Granted, I’ve spent the last five years in Long Covid isolation in rural New Mexico, where the most advanced technology is still a septic tank and a permed mullet. So yeah—a bagel toaster from the Pecos flea market with only one knob missing might impress me right now.
But these cars?
They floored me.
First came the Waymo—the self-driving Google dork mobile zipping through traffic like it was late for debate practice and couldn’t find its retainer. Later, I learned that Austin is one of only a few U.S. cities piloting them—because, of course, it is.
Then came the rest. One after another. Smooth, shiny, unnervingly quiet.
And, while it might surprise any number of perpetually online MAGA Musk apologists, none of them were Teslas.
What I saw instead was this:
9 EV Companies Dominating Austin’s Roads While Teslas Quietly Die of Embarrassment
Lucid Motors – The actual luxury EV, with 500+ mile range and a face like Blade Runner went to finishing school. Every time one passed me, I instinctively mumbled, “Oh, wow.”
Rivian – Big, outdoorsy trucks and SUVs for rich people who look like they eat lentils on purpose and kayak before brunch. I saw three in the Ikea parking lot alone.
Polestar – Volvo’s emotionally intelligent cousin. Minimalist, icy, stunning. The kind of car that rarely sends apology texts, but when it does, it means it.
Hyundai Ioniq 5 / Kia EV6 – South Korea said, “What if we make EVs that look like retro-futurist art installations and cost less than Elon’s child support?”
Fisker – Beachy, sustainable, L.A.-vegan-core from Denmark. I saw one at a stoplight and it radiated climate-positive hot yoga instructor energy.

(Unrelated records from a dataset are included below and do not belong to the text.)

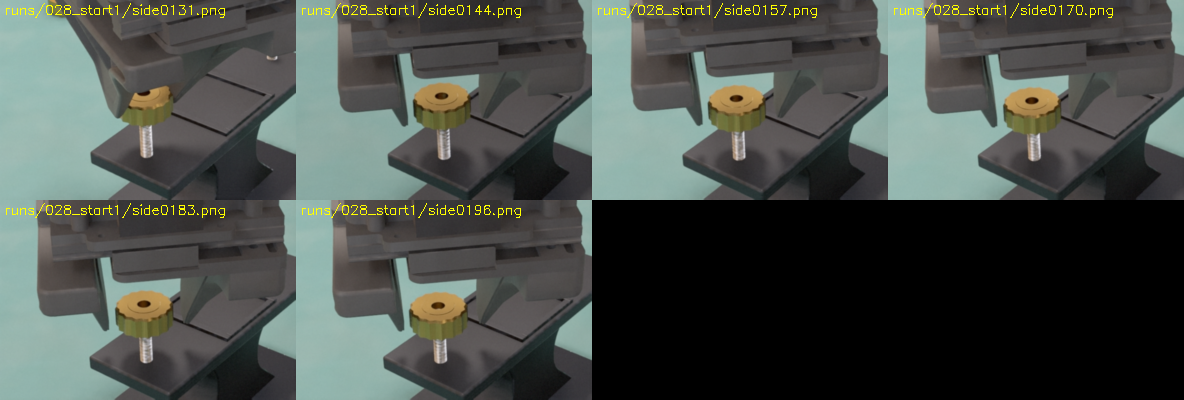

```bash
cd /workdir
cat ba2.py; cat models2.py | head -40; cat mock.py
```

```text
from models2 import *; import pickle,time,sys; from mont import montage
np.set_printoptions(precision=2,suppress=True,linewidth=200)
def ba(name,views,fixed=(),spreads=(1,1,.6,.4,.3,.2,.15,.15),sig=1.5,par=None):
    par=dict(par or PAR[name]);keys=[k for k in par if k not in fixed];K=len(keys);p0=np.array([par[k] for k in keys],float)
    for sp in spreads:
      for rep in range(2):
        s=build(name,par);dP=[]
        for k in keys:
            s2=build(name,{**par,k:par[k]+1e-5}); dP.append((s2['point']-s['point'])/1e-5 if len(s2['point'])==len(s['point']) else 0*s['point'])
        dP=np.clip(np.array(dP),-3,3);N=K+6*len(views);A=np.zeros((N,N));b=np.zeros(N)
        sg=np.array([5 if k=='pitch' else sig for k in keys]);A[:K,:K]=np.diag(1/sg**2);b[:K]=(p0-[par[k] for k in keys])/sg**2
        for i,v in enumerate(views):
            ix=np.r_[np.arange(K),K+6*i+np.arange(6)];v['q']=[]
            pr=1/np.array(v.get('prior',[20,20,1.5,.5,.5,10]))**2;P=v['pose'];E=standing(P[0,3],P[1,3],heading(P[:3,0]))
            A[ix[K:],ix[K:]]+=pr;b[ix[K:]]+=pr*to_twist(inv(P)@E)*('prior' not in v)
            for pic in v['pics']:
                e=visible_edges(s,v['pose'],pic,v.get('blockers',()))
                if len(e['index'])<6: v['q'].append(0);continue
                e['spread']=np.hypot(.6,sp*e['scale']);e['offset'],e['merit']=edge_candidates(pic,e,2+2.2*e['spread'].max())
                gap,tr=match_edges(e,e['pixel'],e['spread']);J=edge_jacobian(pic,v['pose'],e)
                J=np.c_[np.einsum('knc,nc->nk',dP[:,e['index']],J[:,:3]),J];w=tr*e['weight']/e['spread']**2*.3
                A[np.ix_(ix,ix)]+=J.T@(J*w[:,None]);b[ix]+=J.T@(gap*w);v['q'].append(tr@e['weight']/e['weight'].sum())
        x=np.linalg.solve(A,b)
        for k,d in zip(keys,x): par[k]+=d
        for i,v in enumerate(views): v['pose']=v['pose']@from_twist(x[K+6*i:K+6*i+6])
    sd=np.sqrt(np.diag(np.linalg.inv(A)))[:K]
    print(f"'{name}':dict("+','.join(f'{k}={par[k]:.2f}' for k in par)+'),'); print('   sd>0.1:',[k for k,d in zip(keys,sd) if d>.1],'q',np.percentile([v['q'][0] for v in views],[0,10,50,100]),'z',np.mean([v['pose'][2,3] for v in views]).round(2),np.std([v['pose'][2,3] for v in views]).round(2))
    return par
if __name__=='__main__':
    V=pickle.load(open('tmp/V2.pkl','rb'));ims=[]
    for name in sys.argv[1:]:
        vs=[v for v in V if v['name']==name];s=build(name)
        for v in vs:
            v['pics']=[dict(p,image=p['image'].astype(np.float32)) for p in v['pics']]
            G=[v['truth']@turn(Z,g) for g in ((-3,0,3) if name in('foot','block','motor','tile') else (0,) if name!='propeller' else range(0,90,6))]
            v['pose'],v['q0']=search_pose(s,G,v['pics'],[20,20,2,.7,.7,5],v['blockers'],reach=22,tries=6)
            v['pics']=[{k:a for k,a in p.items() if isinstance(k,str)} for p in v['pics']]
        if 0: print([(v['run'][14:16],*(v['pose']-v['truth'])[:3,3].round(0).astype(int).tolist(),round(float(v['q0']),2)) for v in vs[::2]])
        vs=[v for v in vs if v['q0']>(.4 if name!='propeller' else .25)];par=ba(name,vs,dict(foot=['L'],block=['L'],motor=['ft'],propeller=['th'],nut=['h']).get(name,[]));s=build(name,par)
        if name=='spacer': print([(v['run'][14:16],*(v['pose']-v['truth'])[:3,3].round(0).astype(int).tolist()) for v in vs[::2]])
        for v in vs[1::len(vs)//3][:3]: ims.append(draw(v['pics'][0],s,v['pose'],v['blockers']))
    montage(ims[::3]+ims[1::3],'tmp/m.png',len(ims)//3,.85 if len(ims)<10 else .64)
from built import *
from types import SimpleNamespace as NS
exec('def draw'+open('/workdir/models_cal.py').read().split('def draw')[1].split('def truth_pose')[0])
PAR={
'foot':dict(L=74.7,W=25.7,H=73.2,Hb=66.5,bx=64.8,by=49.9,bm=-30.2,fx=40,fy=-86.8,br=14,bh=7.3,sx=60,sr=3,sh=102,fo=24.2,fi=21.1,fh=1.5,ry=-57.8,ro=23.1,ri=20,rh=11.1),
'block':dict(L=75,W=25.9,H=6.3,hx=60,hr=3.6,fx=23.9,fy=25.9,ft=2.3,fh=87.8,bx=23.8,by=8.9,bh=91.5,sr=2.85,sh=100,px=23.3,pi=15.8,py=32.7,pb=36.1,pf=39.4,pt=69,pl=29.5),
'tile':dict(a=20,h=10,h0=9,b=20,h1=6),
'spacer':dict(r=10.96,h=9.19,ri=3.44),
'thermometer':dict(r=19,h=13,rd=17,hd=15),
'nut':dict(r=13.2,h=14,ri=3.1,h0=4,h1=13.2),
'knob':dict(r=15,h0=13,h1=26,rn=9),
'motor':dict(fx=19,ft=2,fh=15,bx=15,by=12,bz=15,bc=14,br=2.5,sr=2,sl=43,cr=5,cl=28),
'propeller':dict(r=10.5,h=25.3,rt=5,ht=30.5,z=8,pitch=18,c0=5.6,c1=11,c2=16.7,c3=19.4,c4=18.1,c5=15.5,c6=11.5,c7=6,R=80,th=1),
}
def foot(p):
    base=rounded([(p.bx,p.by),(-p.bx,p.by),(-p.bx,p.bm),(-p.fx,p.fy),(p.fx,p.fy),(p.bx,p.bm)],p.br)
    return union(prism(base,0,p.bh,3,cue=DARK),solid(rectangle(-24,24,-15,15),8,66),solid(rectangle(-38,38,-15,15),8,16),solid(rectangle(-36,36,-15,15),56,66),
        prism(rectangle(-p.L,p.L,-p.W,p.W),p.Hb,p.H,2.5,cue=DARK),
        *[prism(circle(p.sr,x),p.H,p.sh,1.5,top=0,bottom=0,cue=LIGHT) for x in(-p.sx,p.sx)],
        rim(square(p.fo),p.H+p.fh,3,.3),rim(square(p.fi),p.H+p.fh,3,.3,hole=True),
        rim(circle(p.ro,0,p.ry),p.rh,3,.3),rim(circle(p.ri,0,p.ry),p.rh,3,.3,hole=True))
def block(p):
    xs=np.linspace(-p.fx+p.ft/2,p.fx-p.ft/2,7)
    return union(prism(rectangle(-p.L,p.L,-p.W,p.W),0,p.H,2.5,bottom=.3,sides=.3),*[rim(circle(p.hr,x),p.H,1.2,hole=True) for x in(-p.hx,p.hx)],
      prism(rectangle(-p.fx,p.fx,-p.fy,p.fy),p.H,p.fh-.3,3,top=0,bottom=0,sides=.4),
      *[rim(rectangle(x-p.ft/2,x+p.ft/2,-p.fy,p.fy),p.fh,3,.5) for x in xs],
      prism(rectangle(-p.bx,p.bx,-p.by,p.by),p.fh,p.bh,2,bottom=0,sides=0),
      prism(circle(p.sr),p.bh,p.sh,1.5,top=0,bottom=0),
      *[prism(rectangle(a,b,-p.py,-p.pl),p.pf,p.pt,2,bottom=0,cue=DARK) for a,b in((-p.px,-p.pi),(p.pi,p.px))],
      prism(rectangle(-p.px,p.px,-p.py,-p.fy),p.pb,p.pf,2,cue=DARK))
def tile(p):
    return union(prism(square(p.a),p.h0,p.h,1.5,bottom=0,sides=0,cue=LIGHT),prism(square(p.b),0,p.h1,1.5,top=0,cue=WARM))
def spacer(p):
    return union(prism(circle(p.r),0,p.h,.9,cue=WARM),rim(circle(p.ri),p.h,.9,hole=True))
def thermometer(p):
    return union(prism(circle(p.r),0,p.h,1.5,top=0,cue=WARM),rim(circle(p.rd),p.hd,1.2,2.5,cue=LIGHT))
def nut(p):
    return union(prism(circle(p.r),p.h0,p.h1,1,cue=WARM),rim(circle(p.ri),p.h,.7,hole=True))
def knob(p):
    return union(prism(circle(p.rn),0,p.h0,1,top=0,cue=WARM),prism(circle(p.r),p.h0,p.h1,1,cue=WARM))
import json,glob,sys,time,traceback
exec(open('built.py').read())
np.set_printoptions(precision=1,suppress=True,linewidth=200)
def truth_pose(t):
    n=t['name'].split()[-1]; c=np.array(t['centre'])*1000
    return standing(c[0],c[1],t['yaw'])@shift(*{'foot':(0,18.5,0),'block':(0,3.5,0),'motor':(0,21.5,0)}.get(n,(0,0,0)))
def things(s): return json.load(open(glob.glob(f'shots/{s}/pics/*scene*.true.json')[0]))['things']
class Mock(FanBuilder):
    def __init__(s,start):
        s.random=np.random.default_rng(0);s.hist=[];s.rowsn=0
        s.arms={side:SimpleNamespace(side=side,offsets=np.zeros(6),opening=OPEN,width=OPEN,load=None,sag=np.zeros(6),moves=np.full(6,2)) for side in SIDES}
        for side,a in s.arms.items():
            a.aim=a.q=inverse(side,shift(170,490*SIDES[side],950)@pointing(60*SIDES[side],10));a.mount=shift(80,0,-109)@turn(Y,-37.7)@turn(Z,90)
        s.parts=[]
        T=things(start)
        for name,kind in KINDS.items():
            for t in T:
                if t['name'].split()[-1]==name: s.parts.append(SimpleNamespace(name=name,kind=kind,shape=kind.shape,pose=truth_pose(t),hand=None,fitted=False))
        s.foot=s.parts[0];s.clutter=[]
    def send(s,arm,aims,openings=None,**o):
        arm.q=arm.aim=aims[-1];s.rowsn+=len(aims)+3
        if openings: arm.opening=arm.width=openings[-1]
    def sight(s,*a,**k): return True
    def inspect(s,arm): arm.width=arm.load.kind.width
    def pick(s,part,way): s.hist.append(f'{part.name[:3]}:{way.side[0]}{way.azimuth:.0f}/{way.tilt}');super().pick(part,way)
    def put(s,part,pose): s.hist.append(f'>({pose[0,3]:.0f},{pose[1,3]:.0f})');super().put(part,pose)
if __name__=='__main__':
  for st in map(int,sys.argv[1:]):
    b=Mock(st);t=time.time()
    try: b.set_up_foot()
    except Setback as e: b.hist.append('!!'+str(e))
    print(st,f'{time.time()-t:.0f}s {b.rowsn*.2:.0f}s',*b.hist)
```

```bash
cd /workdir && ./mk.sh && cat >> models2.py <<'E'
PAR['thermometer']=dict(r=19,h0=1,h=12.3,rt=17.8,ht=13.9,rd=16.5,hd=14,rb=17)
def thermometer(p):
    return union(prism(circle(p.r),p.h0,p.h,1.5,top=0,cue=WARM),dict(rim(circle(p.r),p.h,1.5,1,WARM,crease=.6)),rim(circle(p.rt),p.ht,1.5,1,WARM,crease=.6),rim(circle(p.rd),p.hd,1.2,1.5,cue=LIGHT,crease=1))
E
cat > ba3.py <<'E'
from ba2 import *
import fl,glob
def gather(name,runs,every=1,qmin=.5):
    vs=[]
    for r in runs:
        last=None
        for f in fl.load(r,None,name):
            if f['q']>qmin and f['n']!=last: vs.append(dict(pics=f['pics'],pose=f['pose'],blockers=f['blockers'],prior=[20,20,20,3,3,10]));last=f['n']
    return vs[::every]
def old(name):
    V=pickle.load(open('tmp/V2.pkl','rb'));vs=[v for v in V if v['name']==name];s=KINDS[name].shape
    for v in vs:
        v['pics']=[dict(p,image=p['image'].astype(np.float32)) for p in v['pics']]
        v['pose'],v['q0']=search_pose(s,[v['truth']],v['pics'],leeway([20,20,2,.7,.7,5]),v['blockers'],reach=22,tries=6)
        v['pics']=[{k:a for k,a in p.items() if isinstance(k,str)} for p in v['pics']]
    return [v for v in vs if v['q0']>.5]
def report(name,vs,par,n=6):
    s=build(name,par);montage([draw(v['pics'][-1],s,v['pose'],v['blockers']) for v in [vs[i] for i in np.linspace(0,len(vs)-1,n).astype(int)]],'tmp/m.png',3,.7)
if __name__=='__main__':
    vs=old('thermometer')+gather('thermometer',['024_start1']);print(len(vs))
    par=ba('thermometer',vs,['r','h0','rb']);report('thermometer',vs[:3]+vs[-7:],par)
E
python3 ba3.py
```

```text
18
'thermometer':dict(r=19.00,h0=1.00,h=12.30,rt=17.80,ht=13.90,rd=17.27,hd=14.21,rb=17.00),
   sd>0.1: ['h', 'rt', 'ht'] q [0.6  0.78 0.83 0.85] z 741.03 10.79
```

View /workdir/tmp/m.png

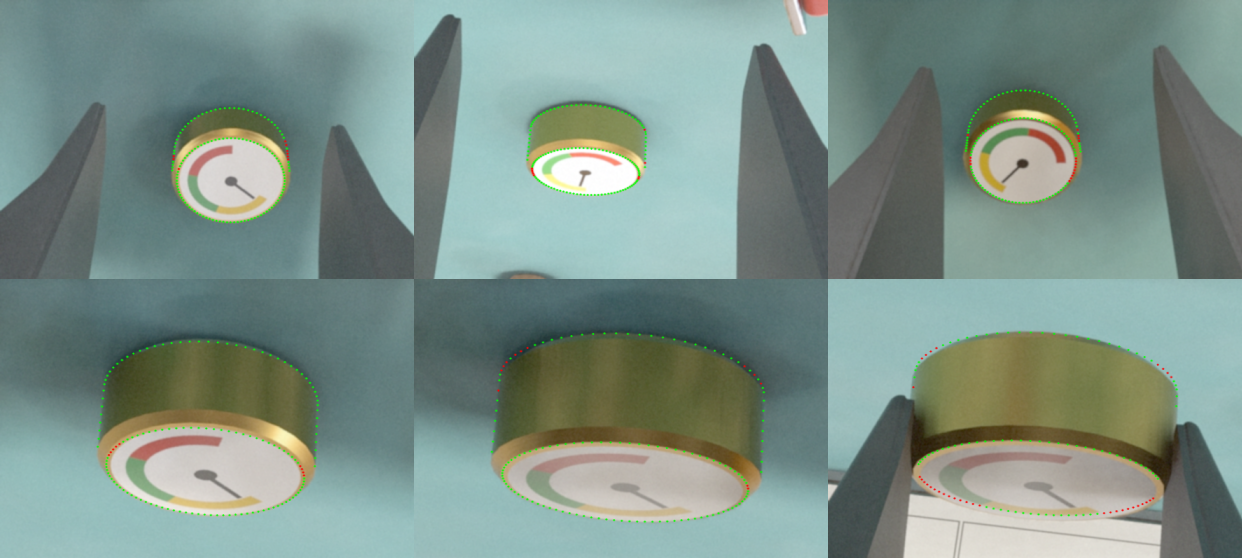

BYD (Build Your Dreams) – A Chinese EV titan quietly taking over the world. They’re not flashy. They just work. Austin engineers nod respectfully as they pass.
Canoo – Austin-based. Looks like a toaster and a space capsule had a baby. You drive this if your living room has reclaimed barn wood and no TV.
VinFast – From Vietnam, trying very hard. You might not have heard of it yet, but I saw one parked outside the self-serve dog wash where your dogs doesn’t actually serve themselves, you do.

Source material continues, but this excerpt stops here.